Начались грабежи магазинов, частных квартир, убийства. На улицах появились военные патрули сразу нескольких государств. Опять пошли разговоры, что японцам необходимо остаться во Владивостоке. Но императорская армия заканчивала погрузку на суда.
Белые каппелевские отряды где-то еще пытались оказывать сопротивление — бессмысленное, механическое. Какой-то мудрец сказал, что не паук шевелит ножками, а ножки двигают паука. Так и тут.
Во Владивостоке все, кто хотел выехать, ринулись к пароходным конторам Предприимчивые «Кунст и Альберте» мгновенно взвинтили цены на билеты. Но и за повышенную плату все места были раскуплены в один день.
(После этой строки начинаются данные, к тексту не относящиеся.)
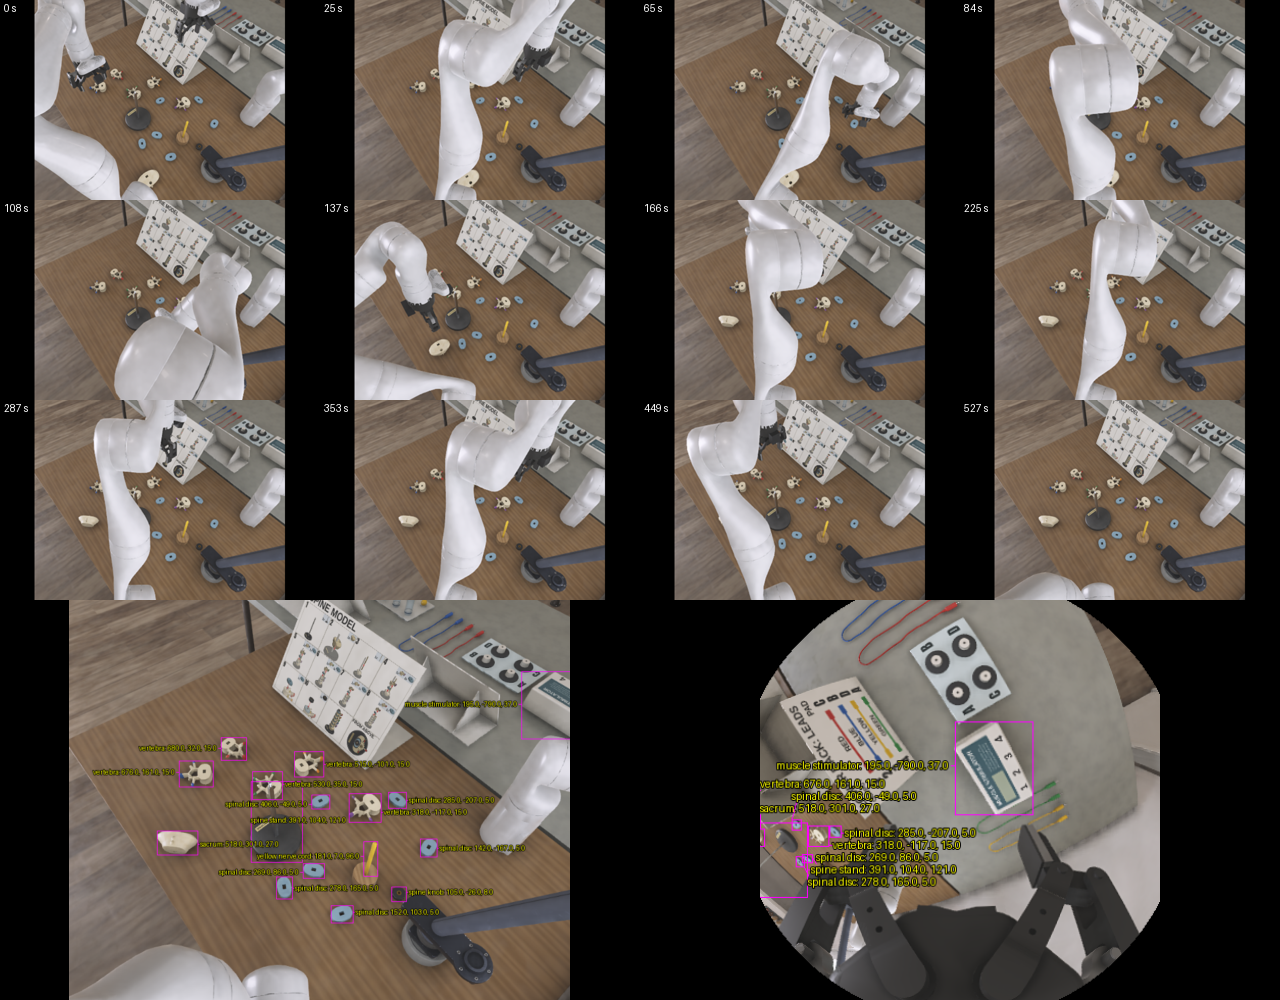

Многие мечтали попасть хотя бы на палубу любой морской посудины. А знакомые, встречаясь на улицах, вместо приветствия спрашивали друг друга:
— Едете?.. Остаетесь?..
Лидию Сергеевну по ее просьбе любезный японский офицер, тот, что убил партизан, высадил из грузовика у аптеки Бордеса на углу Светланской и Алеутской. Телегу с пегой лошадкой у нее кто-то отобрал еще раньше. Мадам Веретягина не жалела об этом. Она надеялась, что еще несколько дней — и заграница, и у нее много, много денег. «Скоро я опять надену манто из бархата и настоящие французские туфли…» Но как изменился город! По дороге она видела очереди у хлебных лавок и неспокойные толпы по углам улиц. Она поняла, что ей здесь будет трудно одной, — везде надо пробиваться локтями. Много пьяных — казаки разбили интендантские склады на Чуркине мысе.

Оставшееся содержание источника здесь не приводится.